What is supply chain management?
Supply chain management (SCM) is all about managing the way in which goods and services flow through the whole production process, all the way from being raw materials to finished goods that reach the customers. The process involves shipping, production, as well as the distribution of products, goods, and services.
To pull off supply chain management right, you need suppliers and manufacturers to be as efficient as possible. All the activities need to be streamlined so that costs are kept down, there aren’t any shortages, and the business can stay competitive. Streamlining a business's supply-side activities makes it possible for the business to maximize the value that they provide to their customers by delivering products faster and without shortages.
Effective supply chain management can also help your business minimize risk, reducing the need for expensive recalls and the possibility of having to deal with lawsuits.
Supply chain management is essentially an effort by suppliers to create and implement the most efficient, effective, and economical supply chains possible. The supply chain as a whole includes everything from production to product development to the information systems that are required to direct these undertakings. SCM aims to centrally control or link the production, shipment, and distribution of the goods. It involves tightly controlling the internal inventories, internal production, distribution, sales, as well as the inventories of company vendors.
What are the 5 basic steps of supply chain management?
The 5 basic steps or components of supply chain management are:
This is critical to manage inventory and manufacturing processes. Organizations always attempt to match the supply with the aggregate demand by looking at data and creating an action plan. It is also important for them to keep an eye on demand variations across the value chain so as to not have to deal with the bullwhip effect.
This involves identifying vendors who can procure goods and services to meet the planned or actual demand in the most economical and efficient way. Ther eare specific standards that the supplier needs to meet so that the purchasing company can be assured that they are receiving quality goods from the vendor. If there are perishable products being sourced, it is necessary to have a minimum supplier’s lead time which will support a minimal inventory approach. But with the non-perishable products, the supplier’s lead time should be less than the number of days by which inventory would reach zero.

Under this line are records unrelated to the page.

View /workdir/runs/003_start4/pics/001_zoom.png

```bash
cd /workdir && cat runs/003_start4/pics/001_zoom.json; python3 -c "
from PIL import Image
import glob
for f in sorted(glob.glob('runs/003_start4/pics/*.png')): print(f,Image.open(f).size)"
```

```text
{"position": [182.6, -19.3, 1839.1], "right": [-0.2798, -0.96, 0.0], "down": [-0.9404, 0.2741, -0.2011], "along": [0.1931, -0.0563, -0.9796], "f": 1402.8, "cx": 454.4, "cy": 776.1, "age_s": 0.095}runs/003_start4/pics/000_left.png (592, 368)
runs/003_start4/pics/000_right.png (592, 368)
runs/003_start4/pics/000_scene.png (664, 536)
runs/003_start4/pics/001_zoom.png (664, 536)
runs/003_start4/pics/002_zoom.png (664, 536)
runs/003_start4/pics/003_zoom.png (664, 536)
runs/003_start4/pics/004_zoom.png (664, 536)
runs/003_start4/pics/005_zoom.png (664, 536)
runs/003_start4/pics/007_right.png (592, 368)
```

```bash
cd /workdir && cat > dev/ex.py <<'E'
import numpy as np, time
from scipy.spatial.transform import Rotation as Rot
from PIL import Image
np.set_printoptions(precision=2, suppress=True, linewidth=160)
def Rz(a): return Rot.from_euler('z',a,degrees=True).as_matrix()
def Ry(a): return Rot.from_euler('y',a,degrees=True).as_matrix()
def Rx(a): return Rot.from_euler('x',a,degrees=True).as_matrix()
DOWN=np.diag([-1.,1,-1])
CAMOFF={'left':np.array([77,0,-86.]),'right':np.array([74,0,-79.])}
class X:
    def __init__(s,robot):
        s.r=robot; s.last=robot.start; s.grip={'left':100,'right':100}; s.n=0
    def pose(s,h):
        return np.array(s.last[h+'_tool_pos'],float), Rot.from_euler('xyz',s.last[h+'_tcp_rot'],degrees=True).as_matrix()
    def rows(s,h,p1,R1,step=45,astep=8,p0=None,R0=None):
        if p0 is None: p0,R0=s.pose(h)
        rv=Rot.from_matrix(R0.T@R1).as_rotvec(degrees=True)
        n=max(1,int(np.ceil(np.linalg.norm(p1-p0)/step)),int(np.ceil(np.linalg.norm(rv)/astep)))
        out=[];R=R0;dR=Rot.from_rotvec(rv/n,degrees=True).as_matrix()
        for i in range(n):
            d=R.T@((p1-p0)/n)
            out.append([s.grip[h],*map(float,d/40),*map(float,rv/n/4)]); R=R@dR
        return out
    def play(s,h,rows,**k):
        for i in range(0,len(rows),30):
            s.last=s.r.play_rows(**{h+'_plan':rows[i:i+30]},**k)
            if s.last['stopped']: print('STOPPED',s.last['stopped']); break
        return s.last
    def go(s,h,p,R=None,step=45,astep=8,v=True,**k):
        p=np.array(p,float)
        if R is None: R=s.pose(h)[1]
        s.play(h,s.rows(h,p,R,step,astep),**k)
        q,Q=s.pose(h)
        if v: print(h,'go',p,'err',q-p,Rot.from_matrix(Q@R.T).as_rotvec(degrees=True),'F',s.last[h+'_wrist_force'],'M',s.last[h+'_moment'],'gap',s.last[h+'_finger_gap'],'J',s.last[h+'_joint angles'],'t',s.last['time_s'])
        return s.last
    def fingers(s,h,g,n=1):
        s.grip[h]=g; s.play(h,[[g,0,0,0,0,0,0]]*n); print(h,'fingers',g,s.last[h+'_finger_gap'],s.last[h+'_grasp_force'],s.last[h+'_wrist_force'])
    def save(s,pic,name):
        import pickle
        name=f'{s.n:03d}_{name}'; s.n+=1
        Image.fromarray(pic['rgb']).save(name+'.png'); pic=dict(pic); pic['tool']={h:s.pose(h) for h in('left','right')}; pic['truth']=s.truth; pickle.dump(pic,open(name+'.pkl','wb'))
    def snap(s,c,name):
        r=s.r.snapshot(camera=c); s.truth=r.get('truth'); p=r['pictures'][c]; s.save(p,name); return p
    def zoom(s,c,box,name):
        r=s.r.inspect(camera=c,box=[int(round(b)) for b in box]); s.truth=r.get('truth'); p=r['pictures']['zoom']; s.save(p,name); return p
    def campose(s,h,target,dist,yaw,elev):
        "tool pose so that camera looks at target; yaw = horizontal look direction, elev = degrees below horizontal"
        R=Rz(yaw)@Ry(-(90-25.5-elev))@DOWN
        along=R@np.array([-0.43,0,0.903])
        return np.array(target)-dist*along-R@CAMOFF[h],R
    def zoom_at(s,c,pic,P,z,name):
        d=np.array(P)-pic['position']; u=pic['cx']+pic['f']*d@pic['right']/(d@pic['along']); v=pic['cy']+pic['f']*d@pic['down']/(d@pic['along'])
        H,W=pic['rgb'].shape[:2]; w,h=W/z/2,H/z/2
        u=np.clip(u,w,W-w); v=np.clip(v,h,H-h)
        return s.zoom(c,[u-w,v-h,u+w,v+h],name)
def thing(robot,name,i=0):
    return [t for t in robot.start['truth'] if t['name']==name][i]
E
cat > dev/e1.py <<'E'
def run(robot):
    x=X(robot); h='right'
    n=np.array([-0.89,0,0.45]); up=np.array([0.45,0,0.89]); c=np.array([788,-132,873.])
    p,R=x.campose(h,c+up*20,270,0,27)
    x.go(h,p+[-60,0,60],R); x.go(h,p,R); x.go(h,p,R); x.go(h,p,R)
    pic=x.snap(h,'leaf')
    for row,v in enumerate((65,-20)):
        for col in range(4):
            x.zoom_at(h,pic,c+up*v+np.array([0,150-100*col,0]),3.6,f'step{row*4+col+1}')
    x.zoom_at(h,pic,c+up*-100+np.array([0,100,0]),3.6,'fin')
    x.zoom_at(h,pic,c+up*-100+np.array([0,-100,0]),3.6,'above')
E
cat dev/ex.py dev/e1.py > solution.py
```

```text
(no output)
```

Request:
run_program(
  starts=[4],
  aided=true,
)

This involves performing all the activities that are required to transform the raw materials in the finished product. Tasks like assembling, testing, and packing are carried out at this stage of supply chain management.
This involves using various means of transportation like road, rail, and air to get the products to reach customers at the right time, according to their demand. This step of supply chain management has a major impact on the firm’s brand image.
This post-delivery support process involves taking care of products that are being returned. This is also known as Reverse Logistics. Doing this right helps improve the company’s relationship with their customers. It makes them come off as a company that cares about its customers and not like one that is just trying to make money off them.
What are the 6 types of supply chain management?
The Continuous Flow Model
This supply chain model is built for efficiency. It’s all about providing stability in high-volume environments. It’s a classic supply chain model and is most appropriate for manufacturers who produce the same product on a repetitive basis, without any substantial design changes or alterations.
The continuous flow model is great for commodity manufacturing. The high level of efficiency that it provides allows for lower prices on the final product.
The Fast Chain Model
This supply chain model is all about responsiveness. It’s a great fit for manufacturers who change their product line on a frequent basis. It’s best for manufacturing trendy products that see great demand at one point and then just lose their demand soon.
To put it simply, the fast chain model is meant for manufacturers who want to flood the market before a trend cycle ends. It’s all about gaining the first mover advantage.
The Efficient Chain Model
This model is meant for hypercompetitive industries in which end-to-end efficiency is of critical importance. It lays great emphasis on production forecasting to properly burden and sweat machinery assets.
It also focuses quite a bit on commodity and raw material prices.
The Agile Model
The agile supply chain model is a good fit for manufacturers that deal in specialty items. It’s fine tuned for particularly small product batches where less automation and more expertise is required. The additional valued added by using this supply chain model makes it possible for the businesses using it to charge higher prices.
Businesses using the agile model can increase their production volumes. But past a certain threshold, they just can’t match the level of efficiency that comes with using the efficient chain model.
The Custom-Configured Model
The custom-configured or custom-configuration model concentrates on providing custom setups during production and assembly. Generally, this setup time occurs at the start of a longer production and assembly run process. It is a higher-touch model that could bring shorter turnaround times and smaller product batches. You could consider it to be a combination of the agile and continuous flow models.
The Flexible Model
This approach tries to be an ‘all-weather’ approach of sorts. It can scale up for high demand volumes during a peak season, and even cut down when there are stretches of low-to-no demand. To use this model, businesses need the right tools as well as a broad supplier network or a team with a particularly a broad knowledge base.